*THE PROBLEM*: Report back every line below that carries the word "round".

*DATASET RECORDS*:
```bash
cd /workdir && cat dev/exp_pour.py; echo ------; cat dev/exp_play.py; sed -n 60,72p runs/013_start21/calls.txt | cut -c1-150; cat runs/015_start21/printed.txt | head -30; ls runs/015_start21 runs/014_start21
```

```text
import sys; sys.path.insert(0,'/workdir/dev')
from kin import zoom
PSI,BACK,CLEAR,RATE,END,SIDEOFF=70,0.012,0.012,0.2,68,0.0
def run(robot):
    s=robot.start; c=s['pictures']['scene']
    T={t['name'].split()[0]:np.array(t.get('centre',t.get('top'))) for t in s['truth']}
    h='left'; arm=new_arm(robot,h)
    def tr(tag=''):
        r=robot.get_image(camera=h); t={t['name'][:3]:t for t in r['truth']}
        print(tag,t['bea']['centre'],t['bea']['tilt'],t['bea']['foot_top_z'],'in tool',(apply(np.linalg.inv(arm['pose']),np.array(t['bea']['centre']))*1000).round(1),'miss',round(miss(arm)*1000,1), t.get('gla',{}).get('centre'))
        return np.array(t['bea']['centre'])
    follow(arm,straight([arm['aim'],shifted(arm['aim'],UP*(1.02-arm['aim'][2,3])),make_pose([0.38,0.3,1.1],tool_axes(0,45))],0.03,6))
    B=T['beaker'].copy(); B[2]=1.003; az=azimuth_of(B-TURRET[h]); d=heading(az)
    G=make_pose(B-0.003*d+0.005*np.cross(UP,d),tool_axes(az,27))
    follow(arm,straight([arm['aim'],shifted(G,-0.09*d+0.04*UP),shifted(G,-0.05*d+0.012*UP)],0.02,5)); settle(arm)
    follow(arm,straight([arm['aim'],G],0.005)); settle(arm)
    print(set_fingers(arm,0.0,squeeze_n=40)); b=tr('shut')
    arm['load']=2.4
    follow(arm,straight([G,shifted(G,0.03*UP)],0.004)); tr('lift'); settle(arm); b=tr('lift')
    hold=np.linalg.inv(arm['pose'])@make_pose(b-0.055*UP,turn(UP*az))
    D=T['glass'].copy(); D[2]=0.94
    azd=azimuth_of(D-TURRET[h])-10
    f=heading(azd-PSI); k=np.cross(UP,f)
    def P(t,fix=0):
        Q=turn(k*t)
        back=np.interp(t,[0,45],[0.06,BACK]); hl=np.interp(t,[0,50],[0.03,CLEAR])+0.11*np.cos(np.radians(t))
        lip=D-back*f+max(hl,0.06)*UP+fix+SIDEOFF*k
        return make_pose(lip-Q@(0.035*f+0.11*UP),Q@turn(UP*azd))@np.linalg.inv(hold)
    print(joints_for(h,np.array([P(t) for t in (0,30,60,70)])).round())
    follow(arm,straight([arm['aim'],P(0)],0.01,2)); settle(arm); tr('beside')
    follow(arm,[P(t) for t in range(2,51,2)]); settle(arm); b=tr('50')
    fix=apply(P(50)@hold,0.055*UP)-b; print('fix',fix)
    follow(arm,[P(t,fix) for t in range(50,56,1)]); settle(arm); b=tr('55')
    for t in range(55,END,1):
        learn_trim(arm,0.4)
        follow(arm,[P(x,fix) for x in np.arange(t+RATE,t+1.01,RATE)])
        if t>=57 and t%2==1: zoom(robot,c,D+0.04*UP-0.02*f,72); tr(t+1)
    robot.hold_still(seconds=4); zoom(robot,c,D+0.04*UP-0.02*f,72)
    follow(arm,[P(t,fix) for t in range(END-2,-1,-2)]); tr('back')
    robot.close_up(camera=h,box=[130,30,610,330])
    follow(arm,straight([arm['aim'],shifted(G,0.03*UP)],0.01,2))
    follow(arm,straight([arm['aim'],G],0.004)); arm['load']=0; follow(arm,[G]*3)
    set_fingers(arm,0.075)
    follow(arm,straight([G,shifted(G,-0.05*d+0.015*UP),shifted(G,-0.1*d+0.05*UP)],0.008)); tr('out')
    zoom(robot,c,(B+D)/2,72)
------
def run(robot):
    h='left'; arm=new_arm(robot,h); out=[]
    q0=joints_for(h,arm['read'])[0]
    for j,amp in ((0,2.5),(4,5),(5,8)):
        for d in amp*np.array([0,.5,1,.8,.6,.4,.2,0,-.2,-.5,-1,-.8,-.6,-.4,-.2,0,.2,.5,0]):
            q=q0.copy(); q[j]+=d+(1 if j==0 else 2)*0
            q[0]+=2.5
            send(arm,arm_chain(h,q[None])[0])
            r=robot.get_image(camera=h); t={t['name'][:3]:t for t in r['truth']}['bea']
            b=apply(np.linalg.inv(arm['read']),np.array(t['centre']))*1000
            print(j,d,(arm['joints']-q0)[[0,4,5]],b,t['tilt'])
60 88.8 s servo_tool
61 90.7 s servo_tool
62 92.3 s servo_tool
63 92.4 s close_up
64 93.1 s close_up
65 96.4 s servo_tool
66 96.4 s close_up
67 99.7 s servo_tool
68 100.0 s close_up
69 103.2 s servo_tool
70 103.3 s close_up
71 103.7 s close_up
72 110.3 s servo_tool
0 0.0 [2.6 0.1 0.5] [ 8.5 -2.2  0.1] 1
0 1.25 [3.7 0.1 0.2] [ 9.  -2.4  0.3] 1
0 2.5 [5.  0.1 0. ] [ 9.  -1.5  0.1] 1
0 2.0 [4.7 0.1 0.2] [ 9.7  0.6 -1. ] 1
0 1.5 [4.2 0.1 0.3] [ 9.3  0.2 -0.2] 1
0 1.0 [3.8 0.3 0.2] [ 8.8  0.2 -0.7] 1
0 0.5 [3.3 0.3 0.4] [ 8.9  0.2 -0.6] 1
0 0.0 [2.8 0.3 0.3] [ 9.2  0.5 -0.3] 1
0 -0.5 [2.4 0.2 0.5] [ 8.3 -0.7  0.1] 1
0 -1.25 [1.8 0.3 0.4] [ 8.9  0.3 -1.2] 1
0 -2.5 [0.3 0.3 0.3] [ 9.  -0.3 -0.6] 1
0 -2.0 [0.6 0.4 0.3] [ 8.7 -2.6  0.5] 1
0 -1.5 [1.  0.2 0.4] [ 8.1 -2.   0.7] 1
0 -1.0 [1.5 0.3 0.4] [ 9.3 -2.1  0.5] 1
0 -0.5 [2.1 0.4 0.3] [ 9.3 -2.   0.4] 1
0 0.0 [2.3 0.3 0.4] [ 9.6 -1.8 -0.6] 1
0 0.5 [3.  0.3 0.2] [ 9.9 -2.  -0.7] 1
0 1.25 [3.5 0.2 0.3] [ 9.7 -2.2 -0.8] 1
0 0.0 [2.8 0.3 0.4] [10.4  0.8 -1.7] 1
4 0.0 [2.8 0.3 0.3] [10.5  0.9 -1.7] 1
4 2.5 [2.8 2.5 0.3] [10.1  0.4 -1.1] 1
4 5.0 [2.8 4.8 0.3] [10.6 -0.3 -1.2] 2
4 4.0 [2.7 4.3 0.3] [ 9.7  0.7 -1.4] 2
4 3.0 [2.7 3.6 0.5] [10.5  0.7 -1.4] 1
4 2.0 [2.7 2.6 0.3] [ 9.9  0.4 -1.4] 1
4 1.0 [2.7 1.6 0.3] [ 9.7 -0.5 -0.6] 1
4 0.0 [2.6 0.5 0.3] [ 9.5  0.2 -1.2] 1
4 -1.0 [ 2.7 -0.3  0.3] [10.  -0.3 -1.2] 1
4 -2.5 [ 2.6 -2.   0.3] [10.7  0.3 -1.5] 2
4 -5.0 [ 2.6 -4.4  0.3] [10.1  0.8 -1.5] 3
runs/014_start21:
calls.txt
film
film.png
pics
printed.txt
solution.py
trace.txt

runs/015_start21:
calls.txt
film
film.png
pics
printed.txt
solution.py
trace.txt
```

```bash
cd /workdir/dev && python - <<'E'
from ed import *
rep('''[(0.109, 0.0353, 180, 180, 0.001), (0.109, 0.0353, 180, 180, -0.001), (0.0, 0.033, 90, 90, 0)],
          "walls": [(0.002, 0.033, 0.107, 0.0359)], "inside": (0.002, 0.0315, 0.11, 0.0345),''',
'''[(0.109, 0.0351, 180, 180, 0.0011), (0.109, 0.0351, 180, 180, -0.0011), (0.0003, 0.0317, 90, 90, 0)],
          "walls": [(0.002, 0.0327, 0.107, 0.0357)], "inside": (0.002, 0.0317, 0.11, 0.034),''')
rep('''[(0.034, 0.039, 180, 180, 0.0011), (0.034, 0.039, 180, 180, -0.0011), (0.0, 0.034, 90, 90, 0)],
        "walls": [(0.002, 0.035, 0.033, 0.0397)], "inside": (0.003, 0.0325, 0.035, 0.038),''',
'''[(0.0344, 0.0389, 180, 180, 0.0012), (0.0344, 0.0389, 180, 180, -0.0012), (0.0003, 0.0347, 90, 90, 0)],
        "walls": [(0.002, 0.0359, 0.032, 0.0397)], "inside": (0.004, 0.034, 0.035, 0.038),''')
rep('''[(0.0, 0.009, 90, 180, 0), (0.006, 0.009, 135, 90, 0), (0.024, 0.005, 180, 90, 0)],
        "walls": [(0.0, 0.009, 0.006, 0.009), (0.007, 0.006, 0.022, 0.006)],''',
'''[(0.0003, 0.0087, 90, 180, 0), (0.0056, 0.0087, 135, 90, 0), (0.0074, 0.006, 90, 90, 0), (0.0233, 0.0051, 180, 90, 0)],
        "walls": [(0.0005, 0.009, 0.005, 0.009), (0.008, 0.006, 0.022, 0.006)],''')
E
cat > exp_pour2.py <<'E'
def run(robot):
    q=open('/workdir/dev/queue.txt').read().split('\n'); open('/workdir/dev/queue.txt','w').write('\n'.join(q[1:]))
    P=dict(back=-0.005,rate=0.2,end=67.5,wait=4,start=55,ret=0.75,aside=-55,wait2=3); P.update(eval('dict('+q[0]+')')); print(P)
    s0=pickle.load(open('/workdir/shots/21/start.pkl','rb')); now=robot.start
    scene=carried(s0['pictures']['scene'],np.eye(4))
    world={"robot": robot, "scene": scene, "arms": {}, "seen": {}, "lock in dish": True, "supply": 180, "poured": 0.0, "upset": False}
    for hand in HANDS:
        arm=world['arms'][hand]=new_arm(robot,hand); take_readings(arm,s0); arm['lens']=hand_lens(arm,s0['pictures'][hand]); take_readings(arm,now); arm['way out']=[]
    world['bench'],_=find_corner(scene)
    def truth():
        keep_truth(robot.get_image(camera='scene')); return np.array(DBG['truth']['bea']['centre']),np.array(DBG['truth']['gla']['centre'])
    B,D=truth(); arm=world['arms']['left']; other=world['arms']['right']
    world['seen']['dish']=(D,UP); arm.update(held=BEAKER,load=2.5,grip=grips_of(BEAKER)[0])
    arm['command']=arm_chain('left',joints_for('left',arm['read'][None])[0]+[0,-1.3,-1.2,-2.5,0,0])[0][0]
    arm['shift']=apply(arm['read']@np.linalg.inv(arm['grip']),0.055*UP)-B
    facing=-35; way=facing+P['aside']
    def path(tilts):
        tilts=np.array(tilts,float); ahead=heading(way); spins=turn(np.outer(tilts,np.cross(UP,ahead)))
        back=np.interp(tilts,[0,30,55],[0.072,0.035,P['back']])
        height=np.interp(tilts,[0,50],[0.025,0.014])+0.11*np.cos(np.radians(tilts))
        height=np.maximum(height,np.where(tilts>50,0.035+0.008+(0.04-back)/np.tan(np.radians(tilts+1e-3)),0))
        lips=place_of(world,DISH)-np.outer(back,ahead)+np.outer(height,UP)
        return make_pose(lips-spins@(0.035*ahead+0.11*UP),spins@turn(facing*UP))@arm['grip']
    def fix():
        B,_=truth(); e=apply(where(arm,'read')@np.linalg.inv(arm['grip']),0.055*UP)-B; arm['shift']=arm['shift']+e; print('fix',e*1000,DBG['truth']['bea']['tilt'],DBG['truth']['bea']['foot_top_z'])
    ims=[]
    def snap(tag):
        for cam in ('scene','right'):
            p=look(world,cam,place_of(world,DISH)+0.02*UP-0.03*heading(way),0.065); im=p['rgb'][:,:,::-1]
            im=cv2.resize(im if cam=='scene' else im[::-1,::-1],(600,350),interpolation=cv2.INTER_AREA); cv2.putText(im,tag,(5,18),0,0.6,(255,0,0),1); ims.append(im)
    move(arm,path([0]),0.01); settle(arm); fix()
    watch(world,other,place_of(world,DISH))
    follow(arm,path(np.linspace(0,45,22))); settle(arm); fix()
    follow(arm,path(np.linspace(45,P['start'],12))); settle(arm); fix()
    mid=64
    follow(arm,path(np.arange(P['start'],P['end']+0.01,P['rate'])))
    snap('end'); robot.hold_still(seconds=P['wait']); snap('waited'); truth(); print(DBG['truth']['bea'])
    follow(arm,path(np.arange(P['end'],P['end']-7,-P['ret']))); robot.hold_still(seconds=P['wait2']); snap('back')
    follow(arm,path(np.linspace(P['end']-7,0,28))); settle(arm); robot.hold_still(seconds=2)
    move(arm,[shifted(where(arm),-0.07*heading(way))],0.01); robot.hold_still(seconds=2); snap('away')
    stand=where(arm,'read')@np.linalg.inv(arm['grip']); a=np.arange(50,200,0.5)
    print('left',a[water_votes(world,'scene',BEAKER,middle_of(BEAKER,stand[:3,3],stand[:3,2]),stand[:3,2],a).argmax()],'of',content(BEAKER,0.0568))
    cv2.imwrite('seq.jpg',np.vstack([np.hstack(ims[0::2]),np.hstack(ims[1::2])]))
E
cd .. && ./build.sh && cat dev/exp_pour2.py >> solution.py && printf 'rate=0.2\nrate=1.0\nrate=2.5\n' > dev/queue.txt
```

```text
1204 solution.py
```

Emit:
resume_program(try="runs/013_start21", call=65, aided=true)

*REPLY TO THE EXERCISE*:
        print(tag,t['bea']['centre'],t['bea']['tilt'],t['bea']['foot_top_z'],'in tool',(apply(np.linalg.inv(arm['pose']),np.array(t['bea']['centre']))*1000).round(1),'miss',round(miss(arm)*1000,1), t.get('gla',{}).get('centre'))
    print(joints_for(h,np.array([P(t) for t in (0,30,60,70)])).round())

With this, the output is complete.